It began with anxiety and depression. A few months later, hallucinations appeared.
Then the Texas man, in his 40s, couldn’t feel or move the left side of his face.
He thought the symptoms were because of a recent car accident. But the psychiatric problems got worse. And some doctors thought the man might have bipolar disorder.
Eventually, he couldn’t walk or speak. He was hospitalized. And about 18 months after symptoms began, the man died.
An autopsy confirmed what doctors had finally suspected: mad cow disease.*
The case, published Wednesday in the journal Emerging Infectious Diseases, is only the fourth one diagnosed in the U.S. In those previous cases, people caught the disease in another country.
Right away the man’s diagnosis raised a new question: How did a rare disease linked to contaminated beef in the U.K. more than a decade ago get to a Texas man?

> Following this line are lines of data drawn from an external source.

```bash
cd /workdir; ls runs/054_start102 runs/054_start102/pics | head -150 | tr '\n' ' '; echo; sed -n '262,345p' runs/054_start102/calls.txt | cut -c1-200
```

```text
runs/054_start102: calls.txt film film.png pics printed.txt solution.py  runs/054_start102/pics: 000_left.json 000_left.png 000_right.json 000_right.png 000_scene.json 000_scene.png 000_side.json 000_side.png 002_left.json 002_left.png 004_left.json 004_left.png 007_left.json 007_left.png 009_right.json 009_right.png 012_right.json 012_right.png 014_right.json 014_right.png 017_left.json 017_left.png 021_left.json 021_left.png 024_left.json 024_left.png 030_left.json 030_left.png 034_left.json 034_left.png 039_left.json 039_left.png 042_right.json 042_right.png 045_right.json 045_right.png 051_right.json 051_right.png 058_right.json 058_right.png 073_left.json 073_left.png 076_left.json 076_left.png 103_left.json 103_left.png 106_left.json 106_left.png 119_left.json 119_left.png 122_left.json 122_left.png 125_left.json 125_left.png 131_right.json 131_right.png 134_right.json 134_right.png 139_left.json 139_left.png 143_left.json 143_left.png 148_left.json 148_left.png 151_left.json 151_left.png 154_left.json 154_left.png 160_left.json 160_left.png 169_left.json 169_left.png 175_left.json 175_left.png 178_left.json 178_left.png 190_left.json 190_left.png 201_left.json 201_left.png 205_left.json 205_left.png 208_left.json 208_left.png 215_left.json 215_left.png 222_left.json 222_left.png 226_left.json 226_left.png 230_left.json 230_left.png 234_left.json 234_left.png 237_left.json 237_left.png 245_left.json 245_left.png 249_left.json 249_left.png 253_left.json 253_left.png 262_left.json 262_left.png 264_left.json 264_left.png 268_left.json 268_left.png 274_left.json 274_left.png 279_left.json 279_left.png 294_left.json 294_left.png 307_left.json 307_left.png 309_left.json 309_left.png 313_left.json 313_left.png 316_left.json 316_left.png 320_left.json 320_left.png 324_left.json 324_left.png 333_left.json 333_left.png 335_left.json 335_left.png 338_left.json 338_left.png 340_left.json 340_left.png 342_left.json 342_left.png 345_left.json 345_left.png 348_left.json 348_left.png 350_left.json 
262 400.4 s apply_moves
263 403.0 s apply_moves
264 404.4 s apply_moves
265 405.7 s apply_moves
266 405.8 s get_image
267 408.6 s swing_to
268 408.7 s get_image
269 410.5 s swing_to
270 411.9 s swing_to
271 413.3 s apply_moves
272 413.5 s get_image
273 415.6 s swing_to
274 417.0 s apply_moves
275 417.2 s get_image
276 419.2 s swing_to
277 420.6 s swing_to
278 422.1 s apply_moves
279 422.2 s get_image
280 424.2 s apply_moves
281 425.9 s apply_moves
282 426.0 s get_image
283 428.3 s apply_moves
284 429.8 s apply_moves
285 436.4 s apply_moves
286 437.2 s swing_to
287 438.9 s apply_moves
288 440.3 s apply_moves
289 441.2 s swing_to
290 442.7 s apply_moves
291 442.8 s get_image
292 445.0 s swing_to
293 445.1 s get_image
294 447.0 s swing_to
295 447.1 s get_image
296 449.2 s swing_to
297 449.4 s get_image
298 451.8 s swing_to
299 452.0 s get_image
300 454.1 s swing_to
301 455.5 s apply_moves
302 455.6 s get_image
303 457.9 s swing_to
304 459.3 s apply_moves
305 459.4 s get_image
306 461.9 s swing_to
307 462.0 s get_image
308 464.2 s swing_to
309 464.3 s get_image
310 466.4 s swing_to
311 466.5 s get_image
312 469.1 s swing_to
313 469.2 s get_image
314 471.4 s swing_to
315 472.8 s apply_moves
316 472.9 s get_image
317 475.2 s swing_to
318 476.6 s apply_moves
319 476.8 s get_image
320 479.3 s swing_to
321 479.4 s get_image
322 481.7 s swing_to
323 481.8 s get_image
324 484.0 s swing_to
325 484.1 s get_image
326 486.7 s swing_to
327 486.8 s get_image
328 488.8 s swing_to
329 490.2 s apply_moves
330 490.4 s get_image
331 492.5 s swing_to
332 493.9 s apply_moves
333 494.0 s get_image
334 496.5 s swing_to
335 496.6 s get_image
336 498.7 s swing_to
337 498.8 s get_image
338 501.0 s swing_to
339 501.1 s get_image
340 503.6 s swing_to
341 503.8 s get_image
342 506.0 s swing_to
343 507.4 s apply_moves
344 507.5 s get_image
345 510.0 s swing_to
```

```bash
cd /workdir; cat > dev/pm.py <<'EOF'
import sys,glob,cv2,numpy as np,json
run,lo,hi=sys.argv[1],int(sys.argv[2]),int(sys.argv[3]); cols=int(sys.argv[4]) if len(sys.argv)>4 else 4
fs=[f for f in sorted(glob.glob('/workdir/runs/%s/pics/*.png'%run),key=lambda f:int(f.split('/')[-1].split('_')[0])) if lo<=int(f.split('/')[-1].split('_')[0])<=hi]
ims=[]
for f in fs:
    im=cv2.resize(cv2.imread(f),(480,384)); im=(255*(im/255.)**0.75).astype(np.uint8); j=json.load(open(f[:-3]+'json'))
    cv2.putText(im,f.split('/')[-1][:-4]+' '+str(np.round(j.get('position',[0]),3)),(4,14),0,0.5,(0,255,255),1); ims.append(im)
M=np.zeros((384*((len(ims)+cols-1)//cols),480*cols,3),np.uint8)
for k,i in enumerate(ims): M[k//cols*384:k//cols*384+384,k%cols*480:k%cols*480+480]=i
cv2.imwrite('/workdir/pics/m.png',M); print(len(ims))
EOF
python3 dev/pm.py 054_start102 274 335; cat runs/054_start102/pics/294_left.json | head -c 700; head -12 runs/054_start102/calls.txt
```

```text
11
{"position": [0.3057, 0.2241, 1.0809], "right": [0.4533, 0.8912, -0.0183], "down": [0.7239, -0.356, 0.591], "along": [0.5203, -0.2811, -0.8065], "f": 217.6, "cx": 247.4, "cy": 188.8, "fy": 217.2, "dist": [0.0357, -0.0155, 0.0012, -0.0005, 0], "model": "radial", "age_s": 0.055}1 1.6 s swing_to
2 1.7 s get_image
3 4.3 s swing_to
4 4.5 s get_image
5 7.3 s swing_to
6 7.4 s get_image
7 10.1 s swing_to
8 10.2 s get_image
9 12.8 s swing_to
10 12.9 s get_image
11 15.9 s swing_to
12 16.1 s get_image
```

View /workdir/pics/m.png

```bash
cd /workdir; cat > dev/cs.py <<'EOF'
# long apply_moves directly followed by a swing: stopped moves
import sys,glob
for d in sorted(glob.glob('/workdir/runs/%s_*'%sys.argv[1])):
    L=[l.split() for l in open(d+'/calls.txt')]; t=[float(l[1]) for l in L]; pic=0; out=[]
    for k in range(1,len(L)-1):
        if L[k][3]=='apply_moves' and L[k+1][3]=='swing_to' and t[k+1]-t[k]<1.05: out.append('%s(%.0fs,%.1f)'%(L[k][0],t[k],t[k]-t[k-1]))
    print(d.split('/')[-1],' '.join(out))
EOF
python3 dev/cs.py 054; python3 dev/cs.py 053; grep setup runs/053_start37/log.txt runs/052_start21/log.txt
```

Back in the early ’80s, British ranchers noticed some of their cows were dying of a strange neurological disease. The cows became aggressive. They couldn’t walk.
Eventually, scientists figured out the culprit. A rogue protein formed large clumps in the brain and spinal cord. Over time, the clumps spread throughout the brain and damaged tissue.
Cows were catching the deadly protein from feed that contained ground-up brains of sheep and cows. Once ranchers stopped feeding their animals these organs, the disease almost vanished.
But figuring all that out took time. And from 1980 to 1996, the U.K. continued to export contaminated beef around the world. More than 200 people in 12 countries died from mad cow disease.
It can take more than a decade for mad cow disease to appear after a person is exposed to the proteins. But in every reported case, people had eaten beef in the U.K. or in a country known to have imported contaminated meat.
The source of the infection in Texas is less clear, says Dr. Atul Maheshwari, a neurologist at Baylor College of Medicine in Houston. Maheshwari was one of the doctors who took care of the patient with mad cow disease, and he led the study.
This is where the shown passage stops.